アーキテクチャ変更


L:文殊のアーキテクチャ変更 = {

 f:分散アーキテクチャへの変更 = 各国に従前の文殊のサブセットを建造し、各国単位に情報の保存を分割する。(1箇所で全部持たない)

 f:文殊業務ドメイン = 文殊は「戸籍」「税務」「犯歴」「旅券」「企業登記」「マイル決済」「資金決済」の7つの業務ドメインを持つ。

 f:文殊業務ドメイン単位での利用権限分割 = 各国の文殊を利用する者は、<文殊業務ドメイン>単位で分割された権限を持たなければ利用できない。

 f:文殊NXの設置 = 各国の文殊サブセットは宰相府・大統領府・越前藩に設置する相互接続点を必ず経由して接続するものとする。以後、これを「文殊ナショナルネットエクスチェンジ(略称:文殊NX)と呼称する。

 f:文殊NXの機能 = {
  側面:文殊NXは藩国間通信のハブであると同時に、通信の監視・記録を行う。
  側面:<非常事態モード>においては文殊NXの機能を停止し、藩国間通信を遮断できる。
 }

 f:各国-文殊NX間の専用回線 = 各国の文殊と文殊NXの間は専用回線で結び、民間の通信とは分離する。

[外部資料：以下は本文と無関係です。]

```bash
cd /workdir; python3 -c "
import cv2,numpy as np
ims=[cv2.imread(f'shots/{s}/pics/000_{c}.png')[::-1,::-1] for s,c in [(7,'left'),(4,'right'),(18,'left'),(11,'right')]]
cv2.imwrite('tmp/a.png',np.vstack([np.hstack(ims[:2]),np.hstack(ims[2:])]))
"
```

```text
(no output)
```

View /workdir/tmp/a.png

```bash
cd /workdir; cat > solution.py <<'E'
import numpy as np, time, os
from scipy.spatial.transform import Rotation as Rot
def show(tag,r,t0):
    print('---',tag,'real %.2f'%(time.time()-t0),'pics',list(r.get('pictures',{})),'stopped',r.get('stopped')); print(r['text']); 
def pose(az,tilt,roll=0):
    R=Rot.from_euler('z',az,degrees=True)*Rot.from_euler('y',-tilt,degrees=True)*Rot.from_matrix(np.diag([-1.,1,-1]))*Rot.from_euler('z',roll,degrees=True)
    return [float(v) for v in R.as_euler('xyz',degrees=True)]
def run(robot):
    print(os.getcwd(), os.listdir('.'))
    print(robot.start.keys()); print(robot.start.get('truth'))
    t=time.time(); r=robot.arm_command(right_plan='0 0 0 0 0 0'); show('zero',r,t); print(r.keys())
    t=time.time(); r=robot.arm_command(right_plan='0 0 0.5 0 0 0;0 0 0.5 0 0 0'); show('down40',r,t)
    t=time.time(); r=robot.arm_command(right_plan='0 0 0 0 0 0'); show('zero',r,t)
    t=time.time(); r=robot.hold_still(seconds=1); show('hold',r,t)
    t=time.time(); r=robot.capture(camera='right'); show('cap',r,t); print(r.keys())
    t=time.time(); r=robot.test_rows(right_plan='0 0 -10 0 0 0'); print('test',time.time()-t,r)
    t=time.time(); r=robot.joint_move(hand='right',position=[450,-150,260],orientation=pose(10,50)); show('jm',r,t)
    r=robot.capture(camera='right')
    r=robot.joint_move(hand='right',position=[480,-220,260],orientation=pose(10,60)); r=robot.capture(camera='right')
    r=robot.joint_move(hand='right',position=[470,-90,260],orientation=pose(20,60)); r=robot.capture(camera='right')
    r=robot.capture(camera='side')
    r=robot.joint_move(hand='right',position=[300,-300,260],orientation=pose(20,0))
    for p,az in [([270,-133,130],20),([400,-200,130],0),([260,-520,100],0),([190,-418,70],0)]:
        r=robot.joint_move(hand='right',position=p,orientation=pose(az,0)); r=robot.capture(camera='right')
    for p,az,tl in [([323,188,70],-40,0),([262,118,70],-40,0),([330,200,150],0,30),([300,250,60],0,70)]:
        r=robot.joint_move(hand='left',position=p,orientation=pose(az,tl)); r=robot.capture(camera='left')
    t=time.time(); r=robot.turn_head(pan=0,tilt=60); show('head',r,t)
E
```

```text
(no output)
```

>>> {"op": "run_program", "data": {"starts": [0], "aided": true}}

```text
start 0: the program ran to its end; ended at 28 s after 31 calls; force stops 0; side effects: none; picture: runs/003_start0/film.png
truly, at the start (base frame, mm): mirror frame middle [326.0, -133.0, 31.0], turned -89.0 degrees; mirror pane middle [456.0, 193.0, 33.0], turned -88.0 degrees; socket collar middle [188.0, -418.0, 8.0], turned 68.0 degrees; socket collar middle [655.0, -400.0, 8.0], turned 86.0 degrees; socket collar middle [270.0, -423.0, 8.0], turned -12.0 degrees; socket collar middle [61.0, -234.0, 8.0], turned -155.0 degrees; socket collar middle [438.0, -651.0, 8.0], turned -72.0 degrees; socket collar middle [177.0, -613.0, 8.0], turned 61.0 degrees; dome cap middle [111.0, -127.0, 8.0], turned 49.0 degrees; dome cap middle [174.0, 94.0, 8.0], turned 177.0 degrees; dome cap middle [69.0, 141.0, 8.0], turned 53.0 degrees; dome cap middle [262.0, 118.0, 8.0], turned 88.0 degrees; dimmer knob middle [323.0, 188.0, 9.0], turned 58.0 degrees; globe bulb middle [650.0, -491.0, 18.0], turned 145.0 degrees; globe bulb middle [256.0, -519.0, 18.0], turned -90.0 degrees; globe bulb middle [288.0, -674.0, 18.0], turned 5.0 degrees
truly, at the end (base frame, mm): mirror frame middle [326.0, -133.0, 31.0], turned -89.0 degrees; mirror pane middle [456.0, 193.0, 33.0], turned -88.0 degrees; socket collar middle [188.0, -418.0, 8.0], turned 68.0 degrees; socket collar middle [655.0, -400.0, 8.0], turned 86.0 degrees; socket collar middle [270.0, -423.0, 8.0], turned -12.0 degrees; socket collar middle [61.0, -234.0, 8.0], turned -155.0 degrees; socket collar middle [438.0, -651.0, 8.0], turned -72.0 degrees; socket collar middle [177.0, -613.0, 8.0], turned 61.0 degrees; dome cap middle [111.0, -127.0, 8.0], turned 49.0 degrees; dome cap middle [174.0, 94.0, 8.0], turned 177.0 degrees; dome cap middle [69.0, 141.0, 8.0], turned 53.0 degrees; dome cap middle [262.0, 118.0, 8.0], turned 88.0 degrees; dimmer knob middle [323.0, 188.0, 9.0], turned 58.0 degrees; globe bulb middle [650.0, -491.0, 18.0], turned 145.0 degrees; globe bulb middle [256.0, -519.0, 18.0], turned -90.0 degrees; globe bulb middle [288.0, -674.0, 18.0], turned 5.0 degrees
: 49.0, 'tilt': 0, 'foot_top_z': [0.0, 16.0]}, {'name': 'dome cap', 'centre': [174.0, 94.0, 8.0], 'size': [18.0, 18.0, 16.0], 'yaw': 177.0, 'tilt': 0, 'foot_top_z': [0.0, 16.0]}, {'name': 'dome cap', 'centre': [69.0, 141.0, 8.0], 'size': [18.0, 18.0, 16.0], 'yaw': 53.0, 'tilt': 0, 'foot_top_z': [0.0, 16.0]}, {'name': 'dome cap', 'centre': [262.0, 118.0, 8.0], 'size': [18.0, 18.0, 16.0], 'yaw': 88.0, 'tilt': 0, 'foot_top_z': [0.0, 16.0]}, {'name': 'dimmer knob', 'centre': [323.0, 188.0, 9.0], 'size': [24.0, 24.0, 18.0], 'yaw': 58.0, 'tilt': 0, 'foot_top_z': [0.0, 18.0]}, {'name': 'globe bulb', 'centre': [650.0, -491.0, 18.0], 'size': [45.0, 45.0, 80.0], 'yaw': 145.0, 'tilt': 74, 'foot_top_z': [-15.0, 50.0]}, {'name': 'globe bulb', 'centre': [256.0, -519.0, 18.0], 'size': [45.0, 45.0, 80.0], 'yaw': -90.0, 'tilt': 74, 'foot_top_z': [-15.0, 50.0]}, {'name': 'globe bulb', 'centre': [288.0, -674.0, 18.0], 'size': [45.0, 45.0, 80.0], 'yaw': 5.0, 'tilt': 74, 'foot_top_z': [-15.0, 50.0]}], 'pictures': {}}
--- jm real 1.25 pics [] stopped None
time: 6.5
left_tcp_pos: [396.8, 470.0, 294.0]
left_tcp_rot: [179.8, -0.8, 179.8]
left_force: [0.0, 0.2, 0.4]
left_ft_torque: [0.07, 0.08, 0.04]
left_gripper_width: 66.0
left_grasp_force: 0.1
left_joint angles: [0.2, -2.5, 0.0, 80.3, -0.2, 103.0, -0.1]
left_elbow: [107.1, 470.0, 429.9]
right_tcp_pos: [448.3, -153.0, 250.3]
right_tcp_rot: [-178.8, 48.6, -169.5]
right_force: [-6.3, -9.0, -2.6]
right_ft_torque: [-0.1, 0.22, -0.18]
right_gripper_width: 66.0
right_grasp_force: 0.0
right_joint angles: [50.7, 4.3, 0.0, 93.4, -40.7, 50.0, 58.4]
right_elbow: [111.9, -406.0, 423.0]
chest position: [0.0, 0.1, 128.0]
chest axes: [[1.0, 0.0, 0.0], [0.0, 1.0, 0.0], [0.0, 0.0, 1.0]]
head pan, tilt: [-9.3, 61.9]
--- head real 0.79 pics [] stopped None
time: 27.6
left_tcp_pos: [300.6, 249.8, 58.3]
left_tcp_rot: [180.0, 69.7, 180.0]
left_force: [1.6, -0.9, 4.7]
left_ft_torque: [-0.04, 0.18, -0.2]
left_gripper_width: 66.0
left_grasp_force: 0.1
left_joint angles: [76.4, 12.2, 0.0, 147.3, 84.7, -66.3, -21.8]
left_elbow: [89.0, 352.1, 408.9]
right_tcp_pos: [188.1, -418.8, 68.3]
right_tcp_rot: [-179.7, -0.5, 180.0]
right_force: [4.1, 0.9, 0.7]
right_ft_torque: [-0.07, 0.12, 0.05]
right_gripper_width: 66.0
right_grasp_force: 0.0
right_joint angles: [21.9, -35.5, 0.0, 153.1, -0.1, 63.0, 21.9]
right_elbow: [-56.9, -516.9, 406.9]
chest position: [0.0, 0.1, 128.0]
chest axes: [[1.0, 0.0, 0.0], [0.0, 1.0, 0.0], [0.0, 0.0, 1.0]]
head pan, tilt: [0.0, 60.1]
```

 f:帝國側文殊NXの主系とバックアップ体制 = 通常は越前藩NXを相互接続点の主系として使用する。これに障害が発生した場合、宰相府NXが機能を代替する。

 f:共和国文殊NXの主系と暫定バックアップ体制 = 現状は大統領府NXを主系とし、これに障害が発生した場合、越前藩NXが代替する。その間、帝國側NXの機能は宰相府が代替する。ただしこの体制は暫定のものとし、共和国側の主系NXが用意できるまでをその期限とする。


 f:メンテナンス用権限の分割 = 従前の文殊管理要員・文殊管理人が保持していた権限を、データメンテ権限とシステムメンテに分割する。一人の人員は同時に片方しか持つことができない。

 f:データメンテ権限 = 文殊に登録されたデータの閲覧・編集権。これは更に<文殊業務ドメイン>単位で分割され、その業務単位のデータしか扱う事ができない。

 f:システムメンテ権限 = 文殊の機能を更新・修正するための権限。これは更に<文殊業務ドメイン>単位で分割され、その業務単位の機能しか扱う事ができない。

 f:文殊管理人の権限縮小 = 文殊管理人は部下のメンテ要員のシステムメンテ権限変更ができる替わりに、自身はデータメンテ権限・システムメンテ権限を持たない。また、部下のメンテ要員の権限変更は一日に3人分しかできない。

 f:データメンテ権限変更の要件 = 任意のメンテ要員のデータメンテ権源を変更するには、事前にデータの所有者(通常は保存先の藩国)からの依頼と承認を必要とする。




L:非常事態での運用規定 = {
 f:非常事態モード = 文殊NXの機能を停止し、藩国間通信を停止するモード。文殊の機能を制限する替わりに、情報汚染被害の拡大を防止する。共和国範囲では大統領が、帝國範囲では宰相がその実行権限を持つ。

 f:越前藩文殊NXの位置づけ = 越前藩の情報戦部隊によるNWでの情報戦防衛ミッションの拠点。ただし、共和国範囲への介入には、事前に大統領の承認を必要とする。



監査体制の強化


L:監査体制の強化 = 
 f:対クーリンガン対策 = 文殊関連業務従事者(吏族・法官・メンテナンス要員)は、定期的に治癒師・高僧による健康チェックを受けなければならない。これにより、クーリンガンによるゾンビ浸透化の対策とする。

 f:文殊NXでの監査系システム設置 = 宰相府・大統領府・越前藩設置の文殊NXには、通信ログの記録・監視を行う監査系システムを設置する。これらの運用は宰相においては帝國尚書省、大統領府では共和国尚書省、越前藩においては文殊公社の人員が行う。


懸案・質疑事項


Q1:権限を細切れにする結果、多くの設定吏族・エンジニアに権限を持たせることになります。結果セプ浸透やクーリン浸透の影響は避けられませんが、これは全国ダウンのリスクと比べればまだ許容範囲となるでしょうか?

Q2-1:各国に文殊を配置するコストはどれくらいでしょうか? 
Q2-2:それは「宰相の陳情(イベント)」の効果でまかなえる範疇でしょうか?